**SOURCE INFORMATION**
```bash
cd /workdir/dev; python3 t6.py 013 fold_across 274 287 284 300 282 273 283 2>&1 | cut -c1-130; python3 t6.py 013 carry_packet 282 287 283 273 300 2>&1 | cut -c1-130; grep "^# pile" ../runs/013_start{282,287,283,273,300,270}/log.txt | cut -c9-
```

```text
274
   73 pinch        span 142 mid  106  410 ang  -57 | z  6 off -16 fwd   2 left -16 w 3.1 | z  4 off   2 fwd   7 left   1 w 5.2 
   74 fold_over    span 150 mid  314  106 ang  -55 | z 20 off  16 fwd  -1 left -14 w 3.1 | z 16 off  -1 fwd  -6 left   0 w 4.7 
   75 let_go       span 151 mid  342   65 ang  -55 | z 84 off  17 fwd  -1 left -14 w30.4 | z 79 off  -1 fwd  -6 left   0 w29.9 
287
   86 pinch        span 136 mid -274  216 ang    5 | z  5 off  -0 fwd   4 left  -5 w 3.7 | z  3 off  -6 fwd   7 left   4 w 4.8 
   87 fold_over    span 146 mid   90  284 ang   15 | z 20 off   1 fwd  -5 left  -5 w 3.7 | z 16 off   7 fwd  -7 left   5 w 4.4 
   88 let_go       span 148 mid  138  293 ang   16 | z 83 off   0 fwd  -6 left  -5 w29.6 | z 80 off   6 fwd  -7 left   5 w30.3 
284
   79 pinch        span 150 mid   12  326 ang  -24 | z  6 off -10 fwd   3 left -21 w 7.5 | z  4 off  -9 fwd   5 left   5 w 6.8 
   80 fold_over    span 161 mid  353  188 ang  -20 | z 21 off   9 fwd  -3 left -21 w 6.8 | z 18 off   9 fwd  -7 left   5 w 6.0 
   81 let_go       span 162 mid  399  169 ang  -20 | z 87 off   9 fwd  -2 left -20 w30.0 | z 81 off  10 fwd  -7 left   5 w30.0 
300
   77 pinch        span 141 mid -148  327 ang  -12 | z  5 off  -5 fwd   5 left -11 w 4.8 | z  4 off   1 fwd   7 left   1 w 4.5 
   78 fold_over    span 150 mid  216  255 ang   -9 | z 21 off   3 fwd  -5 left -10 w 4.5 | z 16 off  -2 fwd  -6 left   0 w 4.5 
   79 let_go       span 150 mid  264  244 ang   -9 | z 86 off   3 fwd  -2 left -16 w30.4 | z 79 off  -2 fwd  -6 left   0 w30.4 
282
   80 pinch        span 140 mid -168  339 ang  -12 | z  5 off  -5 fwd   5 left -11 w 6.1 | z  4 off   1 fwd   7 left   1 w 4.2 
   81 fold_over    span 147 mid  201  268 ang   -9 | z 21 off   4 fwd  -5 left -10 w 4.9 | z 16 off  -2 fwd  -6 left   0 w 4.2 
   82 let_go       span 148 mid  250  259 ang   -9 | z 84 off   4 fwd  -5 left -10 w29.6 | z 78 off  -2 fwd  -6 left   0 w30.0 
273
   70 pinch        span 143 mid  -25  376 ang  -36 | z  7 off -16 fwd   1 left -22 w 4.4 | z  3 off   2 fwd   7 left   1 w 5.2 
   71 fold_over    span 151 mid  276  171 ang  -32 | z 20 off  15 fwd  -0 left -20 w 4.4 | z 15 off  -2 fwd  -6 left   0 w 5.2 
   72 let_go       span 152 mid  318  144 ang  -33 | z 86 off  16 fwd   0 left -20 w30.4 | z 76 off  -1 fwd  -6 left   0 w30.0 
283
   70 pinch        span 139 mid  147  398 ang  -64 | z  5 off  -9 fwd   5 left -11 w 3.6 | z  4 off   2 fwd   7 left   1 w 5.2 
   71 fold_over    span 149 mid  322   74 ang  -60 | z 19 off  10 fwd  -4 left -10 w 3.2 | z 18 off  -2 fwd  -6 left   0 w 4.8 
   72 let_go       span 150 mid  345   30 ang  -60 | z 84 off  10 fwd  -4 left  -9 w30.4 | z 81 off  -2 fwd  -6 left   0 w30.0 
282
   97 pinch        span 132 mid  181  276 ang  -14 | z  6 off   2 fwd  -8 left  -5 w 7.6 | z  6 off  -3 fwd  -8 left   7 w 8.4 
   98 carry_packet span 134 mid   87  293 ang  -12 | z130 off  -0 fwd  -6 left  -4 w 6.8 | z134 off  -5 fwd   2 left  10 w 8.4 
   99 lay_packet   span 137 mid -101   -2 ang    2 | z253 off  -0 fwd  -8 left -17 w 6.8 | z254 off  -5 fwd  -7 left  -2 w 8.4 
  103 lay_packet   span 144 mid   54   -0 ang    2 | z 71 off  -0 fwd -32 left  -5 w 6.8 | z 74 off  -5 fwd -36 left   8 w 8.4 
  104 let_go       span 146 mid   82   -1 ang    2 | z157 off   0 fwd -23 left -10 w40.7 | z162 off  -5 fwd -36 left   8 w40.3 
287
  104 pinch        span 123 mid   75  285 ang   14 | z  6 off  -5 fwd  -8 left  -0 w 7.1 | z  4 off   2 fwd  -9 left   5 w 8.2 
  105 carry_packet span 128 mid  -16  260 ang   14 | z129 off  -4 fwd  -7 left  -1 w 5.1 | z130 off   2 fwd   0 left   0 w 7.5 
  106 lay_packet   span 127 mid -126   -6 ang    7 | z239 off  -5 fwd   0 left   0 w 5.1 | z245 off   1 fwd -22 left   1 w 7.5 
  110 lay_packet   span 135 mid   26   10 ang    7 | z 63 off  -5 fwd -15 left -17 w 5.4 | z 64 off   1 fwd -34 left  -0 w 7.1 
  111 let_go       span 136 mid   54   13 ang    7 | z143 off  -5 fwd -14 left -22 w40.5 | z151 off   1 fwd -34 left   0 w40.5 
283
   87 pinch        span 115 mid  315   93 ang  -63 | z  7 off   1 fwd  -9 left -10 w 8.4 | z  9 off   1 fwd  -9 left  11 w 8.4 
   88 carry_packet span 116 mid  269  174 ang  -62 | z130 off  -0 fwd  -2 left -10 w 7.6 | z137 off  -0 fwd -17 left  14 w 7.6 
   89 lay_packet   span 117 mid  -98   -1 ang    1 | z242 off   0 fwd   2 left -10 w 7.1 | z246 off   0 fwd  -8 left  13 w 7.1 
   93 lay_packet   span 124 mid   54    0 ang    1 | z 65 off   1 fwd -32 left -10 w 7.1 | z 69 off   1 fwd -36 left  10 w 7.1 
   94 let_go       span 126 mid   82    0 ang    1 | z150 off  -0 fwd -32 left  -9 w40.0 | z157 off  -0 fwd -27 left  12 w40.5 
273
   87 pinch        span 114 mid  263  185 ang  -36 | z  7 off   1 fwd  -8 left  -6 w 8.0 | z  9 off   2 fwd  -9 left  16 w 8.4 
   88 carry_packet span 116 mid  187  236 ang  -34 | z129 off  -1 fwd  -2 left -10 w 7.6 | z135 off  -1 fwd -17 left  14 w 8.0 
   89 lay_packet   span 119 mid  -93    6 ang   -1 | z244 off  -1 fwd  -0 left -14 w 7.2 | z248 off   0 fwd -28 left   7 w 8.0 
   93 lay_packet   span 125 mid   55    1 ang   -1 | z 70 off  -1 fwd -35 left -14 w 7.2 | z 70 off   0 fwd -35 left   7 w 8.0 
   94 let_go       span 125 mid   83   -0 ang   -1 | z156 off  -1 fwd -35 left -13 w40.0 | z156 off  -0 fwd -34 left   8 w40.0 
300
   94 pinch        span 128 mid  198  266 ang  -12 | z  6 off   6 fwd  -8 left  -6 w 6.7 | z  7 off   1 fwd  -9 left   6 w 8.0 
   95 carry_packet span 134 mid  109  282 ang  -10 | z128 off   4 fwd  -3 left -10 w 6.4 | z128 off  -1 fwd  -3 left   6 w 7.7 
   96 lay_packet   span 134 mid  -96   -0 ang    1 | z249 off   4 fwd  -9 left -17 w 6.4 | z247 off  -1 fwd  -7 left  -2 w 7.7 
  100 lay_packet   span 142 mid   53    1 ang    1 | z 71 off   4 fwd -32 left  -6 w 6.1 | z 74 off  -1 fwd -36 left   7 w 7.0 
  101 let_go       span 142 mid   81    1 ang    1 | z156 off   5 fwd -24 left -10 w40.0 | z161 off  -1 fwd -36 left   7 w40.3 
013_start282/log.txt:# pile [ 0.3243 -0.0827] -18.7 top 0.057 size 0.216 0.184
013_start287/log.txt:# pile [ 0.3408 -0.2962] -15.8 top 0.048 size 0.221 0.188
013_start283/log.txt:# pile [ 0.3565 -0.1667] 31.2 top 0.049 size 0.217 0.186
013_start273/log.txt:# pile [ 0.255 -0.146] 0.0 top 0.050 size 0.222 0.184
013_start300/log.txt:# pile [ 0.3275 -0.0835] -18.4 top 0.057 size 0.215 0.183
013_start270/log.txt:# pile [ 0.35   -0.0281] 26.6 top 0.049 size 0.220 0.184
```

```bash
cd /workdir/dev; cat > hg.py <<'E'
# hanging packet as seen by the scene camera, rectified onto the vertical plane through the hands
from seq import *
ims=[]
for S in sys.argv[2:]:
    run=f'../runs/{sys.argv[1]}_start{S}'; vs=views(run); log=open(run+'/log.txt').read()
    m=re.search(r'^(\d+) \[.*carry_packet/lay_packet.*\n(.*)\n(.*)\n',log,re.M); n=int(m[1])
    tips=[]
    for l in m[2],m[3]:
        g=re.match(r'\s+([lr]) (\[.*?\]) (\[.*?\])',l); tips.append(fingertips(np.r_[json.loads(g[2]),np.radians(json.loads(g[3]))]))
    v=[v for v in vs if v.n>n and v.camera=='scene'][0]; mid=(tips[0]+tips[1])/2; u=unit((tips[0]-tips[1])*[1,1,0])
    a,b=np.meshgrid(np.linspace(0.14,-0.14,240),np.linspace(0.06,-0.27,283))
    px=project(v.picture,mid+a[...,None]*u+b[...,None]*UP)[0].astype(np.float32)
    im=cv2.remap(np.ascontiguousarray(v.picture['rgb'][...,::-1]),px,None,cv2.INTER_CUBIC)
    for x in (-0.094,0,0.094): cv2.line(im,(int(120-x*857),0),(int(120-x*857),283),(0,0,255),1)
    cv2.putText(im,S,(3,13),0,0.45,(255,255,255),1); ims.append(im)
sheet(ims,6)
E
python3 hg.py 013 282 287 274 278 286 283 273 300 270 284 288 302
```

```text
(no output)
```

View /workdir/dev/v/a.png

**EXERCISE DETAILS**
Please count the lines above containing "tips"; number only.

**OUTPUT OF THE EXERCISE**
3